Около десяти часов утра, переправившись еще через одни горы и спустившись в западные равнины, большая часть которых была залита водой, путники добрались наконец до берегов Салуина.
Эта река почти совсем неизвестна; даже на лучших географических картах течение ее обозначается наугад. Несмотря на это, Салуин — одна из самых значительнейших рек, орошающих великий Индокитайский полуостров.
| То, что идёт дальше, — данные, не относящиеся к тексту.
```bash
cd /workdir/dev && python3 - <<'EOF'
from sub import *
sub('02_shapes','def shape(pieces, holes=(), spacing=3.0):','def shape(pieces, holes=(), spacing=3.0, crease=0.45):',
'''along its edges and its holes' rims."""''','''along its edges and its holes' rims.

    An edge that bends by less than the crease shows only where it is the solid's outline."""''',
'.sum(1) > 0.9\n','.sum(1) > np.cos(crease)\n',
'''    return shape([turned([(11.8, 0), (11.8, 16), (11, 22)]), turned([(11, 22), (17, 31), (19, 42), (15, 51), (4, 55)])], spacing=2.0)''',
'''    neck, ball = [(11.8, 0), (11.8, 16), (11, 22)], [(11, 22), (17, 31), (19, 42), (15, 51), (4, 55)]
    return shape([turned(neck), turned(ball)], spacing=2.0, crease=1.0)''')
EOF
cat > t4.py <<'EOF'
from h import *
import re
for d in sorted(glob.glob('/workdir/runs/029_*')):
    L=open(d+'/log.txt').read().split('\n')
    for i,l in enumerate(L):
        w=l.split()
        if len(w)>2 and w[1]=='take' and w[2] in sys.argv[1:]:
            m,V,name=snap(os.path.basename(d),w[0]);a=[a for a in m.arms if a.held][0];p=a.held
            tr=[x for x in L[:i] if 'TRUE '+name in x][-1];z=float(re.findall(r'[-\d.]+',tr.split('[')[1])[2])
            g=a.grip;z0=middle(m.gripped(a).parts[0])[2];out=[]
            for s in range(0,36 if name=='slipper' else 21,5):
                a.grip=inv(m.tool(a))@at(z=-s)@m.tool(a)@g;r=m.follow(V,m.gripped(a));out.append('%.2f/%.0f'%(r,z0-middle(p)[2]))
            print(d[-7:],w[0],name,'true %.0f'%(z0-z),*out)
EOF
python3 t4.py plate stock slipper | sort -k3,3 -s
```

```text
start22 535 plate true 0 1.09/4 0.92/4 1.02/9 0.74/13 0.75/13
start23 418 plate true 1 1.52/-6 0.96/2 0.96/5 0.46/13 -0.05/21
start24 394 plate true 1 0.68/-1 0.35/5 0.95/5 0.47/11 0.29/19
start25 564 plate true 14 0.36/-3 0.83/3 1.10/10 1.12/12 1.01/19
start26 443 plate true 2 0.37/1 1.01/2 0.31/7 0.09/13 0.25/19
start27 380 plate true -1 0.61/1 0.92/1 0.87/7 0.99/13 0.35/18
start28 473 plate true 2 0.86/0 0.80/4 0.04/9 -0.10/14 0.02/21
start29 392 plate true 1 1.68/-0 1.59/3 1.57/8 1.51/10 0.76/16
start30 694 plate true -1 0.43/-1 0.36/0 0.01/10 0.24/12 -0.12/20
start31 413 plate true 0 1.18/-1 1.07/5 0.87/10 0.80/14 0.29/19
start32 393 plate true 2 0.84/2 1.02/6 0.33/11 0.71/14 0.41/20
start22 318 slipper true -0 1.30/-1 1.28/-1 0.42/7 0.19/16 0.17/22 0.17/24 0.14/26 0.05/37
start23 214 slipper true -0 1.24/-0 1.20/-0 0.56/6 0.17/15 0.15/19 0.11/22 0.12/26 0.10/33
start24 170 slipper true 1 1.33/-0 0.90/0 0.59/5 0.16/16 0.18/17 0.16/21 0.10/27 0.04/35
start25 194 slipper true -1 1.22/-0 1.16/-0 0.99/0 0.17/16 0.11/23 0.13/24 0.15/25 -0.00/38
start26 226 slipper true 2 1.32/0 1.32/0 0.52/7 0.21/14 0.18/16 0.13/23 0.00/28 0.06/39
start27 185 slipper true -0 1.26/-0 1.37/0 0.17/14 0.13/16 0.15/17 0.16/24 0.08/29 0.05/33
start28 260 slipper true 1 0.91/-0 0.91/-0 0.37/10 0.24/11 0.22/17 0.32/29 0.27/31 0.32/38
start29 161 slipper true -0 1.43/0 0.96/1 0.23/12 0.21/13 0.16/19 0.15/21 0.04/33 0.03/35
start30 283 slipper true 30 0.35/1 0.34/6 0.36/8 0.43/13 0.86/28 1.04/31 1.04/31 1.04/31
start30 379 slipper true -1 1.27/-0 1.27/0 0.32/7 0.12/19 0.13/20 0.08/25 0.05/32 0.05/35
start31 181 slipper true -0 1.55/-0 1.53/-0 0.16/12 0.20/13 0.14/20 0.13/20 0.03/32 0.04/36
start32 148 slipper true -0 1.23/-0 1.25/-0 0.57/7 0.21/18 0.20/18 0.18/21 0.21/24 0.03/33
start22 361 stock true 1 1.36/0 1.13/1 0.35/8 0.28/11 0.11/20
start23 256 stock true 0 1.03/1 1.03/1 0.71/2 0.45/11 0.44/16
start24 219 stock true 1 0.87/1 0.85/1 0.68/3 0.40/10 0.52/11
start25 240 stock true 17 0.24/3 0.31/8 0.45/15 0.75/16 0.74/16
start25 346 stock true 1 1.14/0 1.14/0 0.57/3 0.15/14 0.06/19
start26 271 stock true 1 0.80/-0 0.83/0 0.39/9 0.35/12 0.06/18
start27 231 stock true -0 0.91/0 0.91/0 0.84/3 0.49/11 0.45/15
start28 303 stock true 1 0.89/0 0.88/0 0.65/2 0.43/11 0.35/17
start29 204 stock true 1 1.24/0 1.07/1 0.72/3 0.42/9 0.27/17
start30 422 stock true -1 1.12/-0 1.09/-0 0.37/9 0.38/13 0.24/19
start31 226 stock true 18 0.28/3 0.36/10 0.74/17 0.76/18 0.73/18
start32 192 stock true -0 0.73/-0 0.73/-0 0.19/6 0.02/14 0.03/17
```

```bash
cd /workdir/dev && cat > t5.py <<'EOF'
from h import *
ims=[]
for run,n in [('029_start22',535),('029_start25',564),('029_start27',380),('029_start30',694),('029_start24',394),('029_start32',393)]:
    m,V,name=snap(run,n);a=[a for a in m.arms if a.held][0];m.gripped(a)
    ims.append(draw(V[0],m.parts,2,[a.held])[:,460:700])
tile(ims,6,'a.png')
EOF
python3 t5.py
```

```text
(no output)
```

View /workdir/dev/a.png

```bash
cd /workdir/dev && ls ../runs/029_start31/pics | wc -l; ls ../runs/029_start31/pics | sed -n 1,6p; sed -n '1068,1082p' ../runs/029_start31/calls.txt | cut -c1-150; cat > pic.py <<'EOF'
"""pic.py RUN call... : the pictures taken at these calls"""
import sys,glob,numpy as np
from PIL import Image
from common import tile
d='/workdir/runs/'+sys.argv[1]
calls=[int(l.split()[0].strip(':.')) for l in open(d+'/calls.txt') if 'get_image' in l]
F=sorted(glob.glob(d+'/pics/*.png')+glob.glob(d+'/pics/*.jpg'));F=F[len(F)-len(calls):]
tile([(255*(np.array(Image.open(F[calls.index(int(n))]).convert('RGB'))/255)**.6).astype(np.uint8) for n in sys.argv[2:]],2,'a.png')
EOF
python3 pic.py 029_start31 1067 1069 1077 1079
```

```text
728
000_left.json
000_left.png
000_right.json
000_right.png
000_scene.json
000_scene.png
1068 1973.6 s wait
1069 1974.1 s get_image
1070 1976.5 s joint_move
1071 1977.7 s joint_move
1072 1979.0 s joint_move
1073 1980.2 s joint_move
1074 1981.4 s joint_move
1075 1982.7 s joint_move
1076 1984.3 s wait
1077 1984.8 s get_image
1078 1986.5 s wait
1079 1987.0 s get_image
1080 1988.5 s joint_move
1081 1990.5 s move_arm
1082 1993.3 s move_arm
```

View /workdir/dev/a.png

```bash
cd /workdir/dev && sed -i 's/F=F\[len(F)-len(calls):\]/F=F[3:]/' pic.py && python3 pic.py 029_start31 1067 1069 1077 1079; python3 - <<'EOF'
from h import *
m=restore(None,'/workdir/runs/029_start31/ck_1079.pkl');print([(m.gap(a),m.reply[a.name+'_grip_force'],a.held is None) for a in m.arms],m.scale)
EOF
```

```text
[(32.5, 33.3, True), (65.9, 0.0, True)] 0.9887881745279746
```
Есть основание предполагать, что она берет свое начало в восточной части Тибета, в провинции Чамдо, из небольшого озера, расположенного на этом нагорье.
Под именем Нагчу она пролагает себе путь через горы и сначала течет по западной части Юньнани, потом направляется в Бирму, где принимает название Салуин, приближается под двадцать пятой параллелью к Нмайкхе, левому притоку Иравади, и пробирается далее на юг среди владений совершенно никому неведомого Лаоса, где расширяется до размеров великой реки, кончаясь у залива Мартабан, предварительно приняв в себя Таунгоун и пробежав около тысячи четырехсот миль.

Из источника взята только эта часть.